Sunday, March 26, 2017

Girls, girls, girls.

Last year I ran into an acquaintance in the Phnom Penh airport, someone I met when I first moved to Saigon but hadn't seen in a while. He makes regular trips to Cambodia as he's in the midst of setting up an English school. We small talked a bit, then at parting he mentioned he wanted to talk to me about a "lucrative deal" he had in the works that I may want to be a part of. 

An email came a few days later, and he explained that he was looking for silent partners to help him buy an existing operating bar in the central backpacking/beer drinking area of Phnom Penh. He broke down the costs. Utilities. Taxes. Alcohol. How much money the current bar takes in a month. Salary for a Western gentleman to manage the place. Payments (read: bribes) for local government officials. Renovations for a couple of apartments above the bar, and salaries for 23 "girls"... and it finally dawned on my pea brain that he wanted me to be part owner of a brothel.

The closing sentence in his email stated how he was looking for like-minded souls looking for a bit of adventure. Amused, I politely declined. Can you imagine? Ms. Tart, Brothel Owner. My parents would be so proud. 

Fast forward to this week, when I found out his marriage is on the rocks because his third wife (a stunningly beautiful Vietnamese woman half his age, also mother of two of his children) caught him having affairs with several prostitutes in Cambodia. 

I'm still a bit confused that he thinks I'm a like-minded soul. Looking for adventure? Sure... but not that kind of adventure. 

Friday, March 3, 2017

potato, potah-to.

During my first few months living here, I played with a computer program to learn Vietnamese.  Unfortunately I didn’t learn much (I have serious trouble remembering vocabulary words, something that never happened to me before while learning another language).  But I couldn’t figure out why nobody understood a word I was saying.  It wasn’t until a Saigonese friend told me she didn’t like to visit Hue or Hoi An because she could not understand the locals before I realized that, like everywhere else in the world, Vietnam has different accents.  Complete ignorance and stupidity on my part.  After all, there are distinct accents in the US, and even amongst the Southern states there are subtle differences if you pay attention.

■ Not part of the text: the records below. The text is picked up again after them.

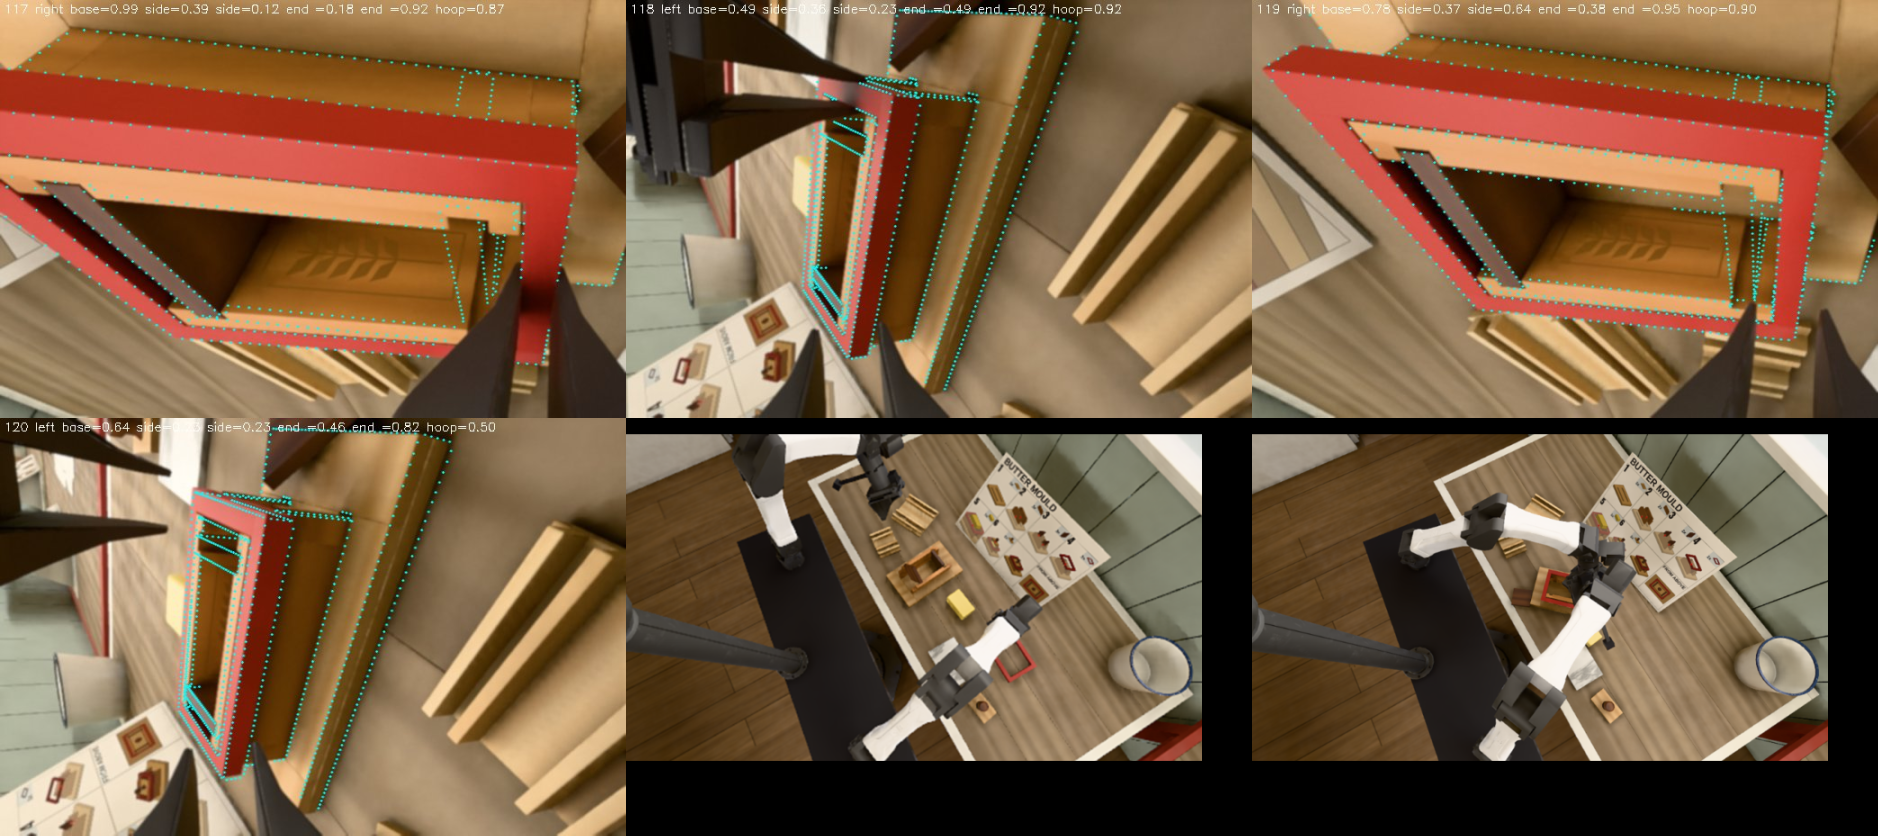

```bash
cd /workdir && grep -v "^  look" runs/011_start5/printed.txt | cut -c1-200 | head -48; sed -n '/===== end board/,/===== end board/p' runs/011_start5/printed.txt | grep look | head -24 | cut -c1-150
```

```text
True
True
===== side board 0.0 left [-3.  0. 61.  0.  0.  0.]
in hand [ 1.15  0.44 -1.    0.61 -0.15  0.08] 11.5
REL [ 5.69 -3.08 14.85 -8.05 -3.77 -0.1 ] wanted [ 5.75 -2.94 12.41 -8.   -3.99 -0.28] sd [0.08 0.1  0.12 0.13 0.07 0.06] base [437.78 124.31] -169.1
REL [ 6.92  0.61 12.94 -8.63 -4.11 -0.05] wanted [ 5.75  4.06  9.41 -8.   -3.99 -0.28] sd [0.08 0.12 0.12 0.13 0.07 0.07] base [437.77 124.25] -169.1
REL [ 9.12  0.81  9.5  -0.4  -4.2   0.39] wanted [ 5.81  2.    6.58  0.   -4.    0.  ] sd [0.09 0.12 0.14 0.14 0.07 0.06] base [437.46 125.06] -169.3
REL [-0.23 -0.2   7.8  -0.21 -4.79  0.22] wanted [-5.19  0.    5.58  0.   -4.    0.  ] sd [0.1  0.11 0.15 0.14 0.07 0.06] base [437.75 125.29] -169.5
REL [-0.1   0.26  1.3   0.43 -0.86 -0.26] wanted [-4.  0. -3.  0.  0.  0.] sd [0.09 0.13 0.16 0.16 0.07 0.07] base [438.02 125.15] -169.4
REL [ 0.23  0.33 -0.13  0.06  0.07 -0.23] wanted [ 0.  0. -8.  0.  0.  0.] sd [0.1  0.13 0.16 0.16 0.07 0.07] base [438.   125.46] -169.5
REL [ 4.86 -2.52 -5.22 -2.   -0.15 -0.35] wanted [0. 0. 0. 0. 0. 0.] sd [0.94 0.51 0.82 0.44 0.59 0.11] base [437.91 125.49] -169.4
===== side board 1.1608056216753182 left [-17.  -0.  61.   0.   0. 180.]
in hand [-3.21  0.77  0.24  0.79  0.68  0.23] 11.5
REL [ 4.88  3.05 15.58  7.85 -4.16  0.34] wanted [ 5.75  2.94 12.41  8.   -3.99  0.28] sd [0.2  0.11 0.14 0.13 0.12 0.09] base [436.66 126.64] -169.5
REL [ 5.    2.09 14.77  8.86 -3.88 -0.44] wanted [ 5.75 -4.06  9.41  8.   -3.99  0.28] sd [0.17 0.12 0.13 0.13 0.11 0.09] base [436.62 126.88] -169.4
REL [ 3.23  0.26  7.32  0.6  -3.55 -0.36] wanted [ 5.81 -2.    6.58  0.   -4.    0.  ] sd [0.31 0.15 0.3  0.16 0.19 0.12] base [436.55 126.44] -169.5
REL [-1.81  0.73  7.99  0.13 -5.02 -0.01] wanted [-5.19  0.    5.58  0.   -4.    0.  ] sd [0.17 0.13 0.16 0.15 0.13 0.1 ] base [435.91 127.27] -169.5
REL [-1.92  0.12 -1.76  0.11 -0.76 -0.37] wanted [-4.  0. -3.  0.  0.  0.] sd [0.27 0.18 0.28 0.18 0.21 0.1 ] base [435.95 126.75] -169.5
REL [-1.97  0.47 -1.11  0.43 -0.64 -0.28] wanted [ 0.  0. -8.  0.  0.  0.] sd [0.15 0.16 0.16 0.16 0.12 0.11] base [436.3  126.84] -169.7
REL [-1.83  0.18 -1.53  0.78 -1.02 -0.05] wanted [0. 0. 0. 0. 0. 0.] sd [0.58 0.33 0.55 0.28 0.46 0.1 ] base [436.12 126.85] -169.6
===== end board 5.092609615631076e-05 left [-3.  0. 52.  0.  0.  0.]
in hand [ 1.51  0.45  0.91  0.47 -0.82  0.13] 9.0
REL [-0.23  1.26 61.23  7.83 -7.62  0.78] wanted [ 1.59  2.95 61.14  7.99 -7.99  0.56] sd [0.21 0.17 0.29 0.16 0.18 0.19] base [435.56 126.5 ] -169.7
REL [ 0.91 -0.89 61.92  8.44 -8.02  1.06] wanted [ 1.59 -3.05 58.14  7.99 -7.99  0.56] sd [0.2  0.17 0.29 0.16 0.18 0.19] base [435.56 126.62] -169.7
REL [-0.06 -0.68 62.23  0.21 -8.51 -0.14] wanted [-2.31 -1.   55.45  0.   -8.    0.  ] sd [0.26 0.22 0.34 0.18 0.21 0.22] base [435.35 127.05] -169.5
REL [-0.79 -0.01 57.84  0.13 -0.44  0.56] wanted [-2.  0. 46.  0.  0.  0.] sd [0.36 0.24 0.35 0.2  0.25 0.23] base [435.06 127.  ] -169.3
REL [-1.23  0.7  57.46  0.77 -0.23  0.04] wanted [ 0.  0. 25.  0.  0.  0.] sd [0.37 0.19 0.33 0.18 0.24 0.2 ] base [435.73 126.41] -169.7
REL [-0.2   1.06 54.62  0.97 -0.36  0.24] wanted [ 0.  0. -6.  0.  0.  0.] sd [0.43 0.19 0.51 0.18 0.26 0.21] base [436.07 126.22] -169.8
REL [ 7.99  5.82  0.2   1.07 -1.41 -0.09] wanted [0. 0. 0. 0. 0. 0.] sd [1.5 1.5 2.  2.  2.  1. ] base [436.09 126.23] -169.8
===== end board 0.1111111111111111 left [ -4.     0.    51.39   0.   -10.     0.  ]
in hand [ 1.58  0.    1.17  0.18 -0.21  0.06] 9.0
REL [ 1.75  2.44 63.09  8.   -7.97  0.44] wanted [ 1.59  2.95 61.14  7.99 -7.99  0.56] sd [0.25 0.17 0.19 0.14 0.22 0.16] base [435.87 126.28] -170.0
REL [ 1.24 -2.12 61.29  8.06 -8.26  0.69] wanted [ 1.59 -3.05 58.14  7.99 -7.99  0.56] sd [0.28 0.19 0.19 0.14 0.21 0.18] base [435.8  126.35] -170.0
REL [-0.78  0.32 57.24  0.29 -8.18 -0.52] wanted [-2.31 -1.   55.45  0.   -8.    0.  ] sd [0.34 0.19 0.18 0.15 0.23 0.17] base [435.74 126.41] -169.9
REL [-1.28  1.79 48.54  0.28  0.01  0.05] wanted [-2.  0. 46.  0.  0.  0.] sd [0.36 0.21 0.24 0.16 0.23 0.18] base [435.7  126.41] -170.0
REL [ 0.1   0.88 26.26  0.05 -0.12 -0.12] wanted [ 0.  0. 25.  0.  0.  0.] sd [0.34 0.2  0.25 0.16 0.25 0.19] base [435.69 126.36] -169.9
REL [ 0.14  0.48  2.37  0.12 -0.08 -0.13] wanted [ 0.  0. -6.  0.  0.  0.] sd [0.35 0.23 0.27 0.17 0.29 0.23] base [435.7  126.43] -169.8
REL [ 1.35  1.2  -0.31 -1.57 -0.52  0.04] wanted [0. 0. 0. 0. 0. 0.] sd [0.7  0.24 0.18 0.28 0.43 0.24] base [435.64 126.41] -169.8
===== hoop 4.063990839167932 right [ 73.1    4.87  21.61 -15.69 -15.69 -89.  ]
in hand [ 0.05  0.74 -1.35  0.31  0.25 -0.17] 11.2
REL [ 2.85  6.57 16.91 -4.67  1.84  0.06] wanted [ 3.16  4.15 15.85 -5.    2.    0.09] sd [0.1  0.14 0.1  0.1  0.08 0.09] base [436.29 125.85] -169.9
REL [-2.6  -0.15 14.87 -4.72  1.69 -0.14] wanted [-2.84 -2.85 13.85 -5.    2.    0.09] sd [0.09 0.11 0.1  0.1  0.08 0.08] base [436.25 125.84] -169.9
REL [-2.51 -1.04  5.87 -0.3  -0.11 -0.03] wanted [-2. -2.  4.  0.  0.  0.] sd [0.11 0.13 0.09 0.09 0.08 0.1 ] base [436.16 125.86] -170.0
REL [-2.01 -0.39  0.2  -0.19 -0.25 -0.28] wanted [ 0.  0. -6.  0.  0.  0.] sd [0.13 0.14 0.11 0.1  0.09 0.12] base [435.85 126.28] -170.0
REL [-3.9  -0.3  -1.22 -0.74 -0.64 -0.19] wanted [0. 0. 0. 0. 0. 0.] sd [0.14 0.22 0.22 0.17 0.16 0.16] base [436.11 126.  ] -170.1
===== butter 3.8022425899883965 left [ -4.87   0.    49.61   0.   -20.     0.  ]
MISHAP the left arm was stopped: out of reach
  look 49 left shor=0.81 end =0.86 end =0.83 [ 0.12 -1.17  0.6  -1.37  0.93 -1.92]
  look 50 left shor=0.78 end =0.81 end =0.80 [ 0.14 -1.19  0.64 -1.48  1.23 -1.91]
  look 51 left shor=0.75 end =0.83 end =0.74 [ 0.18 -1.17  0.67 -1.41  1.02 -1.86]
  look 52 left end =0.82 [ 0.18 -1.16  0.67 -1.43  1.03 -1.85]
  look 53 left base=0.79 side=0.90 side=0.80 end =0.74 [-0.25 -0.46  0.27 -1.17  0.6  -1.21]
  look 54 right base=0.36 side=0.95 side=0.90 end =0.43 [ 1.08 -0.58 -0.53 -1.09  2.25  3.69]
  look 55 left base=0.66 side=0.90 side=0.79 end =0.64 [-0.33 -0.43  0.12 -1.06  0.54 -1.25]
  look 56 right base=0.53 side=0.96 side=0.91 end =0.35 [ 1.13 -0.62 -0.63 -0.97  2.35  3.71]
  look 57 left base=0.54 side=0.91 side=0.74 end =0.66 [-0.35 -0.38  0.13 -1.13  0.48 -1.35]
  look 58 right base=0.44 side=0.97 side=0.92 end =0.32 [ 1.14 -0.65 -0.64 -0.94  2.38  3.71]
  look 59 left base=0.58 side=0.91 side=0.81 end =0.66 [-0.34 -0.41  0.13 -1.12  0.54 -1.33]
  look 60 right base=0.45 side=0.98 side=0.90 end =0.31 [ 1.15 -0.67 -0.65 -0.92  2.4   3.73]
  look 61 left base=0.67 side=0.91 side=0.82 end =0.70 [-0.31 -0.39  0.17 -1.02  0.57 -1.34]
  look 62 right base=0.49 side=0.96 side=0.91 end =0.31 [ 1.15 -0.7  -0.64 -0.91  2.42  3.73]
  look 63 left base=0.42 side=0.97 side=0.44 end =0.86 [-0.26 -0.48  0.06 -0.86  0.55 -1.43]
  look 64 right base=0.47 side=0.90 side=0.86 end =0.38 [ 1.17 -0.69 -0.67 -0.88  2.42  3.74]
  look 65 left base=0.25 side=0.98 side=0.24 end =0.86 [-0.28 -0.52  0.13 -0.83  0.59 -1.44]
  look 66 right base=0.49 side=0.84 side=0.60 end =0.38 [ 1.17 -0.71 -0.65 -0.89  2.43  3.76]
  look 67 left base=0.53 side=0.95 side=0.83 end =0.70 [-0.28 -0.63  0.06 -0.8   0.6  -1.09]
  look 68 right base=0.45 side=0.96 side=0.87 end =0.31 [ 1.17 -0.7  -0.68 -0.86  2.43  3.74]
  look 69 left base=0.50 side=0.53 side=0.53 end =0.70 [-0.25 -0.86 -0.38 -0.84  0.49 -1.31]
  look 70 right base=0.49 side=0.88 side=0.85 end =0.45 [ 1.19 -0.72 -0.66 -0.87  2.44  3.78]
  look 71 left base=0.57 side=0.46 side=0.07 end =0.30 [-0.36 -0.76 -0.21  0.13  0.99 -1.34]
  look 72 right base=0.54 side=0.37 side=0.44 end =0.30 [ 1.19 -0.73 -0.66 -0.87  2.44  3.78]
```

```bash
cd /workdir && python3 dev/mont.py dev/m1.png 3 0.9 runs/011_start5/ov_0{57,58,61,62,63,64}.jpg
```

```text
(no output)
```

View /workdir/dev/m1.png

When I lived in Savannah, Georgia in the late 1990s I noticed how the local drawl was vastly different than the Mississippi accent that my great aunts Ima Lee and Lula Mae had.   I’m not making this up; my Dad’s side of the family are as Southern as Southern can get. I have ancestors named Mattilu, Axom, and Cerena (Serena, Selenia, or even Cerenia, depending on the census taker of the time).  And don’t even get me started on my Mom’s family; the lovely sing-song accent of my Provençal side of the family is about as un-Parisian-sounding as you can get.

So all the Vietnamese online language programs, the Pimsleurs, Rosetta Stones, and Instant Immersions? They’re with the Hanoian accent.  There are certain words that are used in Hanoi which aren’t used down south, such as vàng, the Vietnamese word for ‘yes’, which the Saigonese don’t use. I asked a friend if there was a word for ‘no’ (I thought it was không), and she said, “Used in what context? You don’t just say ‘no’ ”.  Apparently không is Hanoian as well.

I’ve heard that a lot of the Grab bike drivers are from the Mekong Delta, which is why they don’t know the lay of the land in Saigon. And I’ve also heard that most of the taxi drivers are from Hanoi. After I abandoned my self-studies, I’ve tried to learn things the Saigonese way.  I assumed that cab drivers didn’t understand me because I’m a westerner, but it didn’t occur to me that it was because I was now giving them an address with a Saigonese accent.

Take, for instance, the letter D. There are two Ds in Vietnamese: Đ (with the line through it) which has a western D sound; and D which is pronounced like a Y in Saigon and Z in Hanoi. If I get in a cab and gleefully exclaim, “NWIN YOO!” (I have a tendency to gleefully exclaim when I attempt any Vietnamese), 98 percent of the time the driver will turn around and look at me like I’m from Mars.

“Uh, Nwin Yoo?”, I then say, with a distinct question mark at the end. This is also a no-no. That changes the tone of the word, transforming it into a completely different word.  Cab driver blinks, doesn’t say anything, so I fish out my phone and pull up the address to show him.

“Ah, NWIN ZOO!”, cab driver inevitably says, happily.

“Zoo?”, I say puzzled.

“ZOO. No ‘ZOO??’ Yes ‘ZOO’.”

“Okay, you’ve lost me”.

“NWIN ZOO. We go. Ha ha ha ha!”.


And off we go.

One day I’ll get the hang of this language.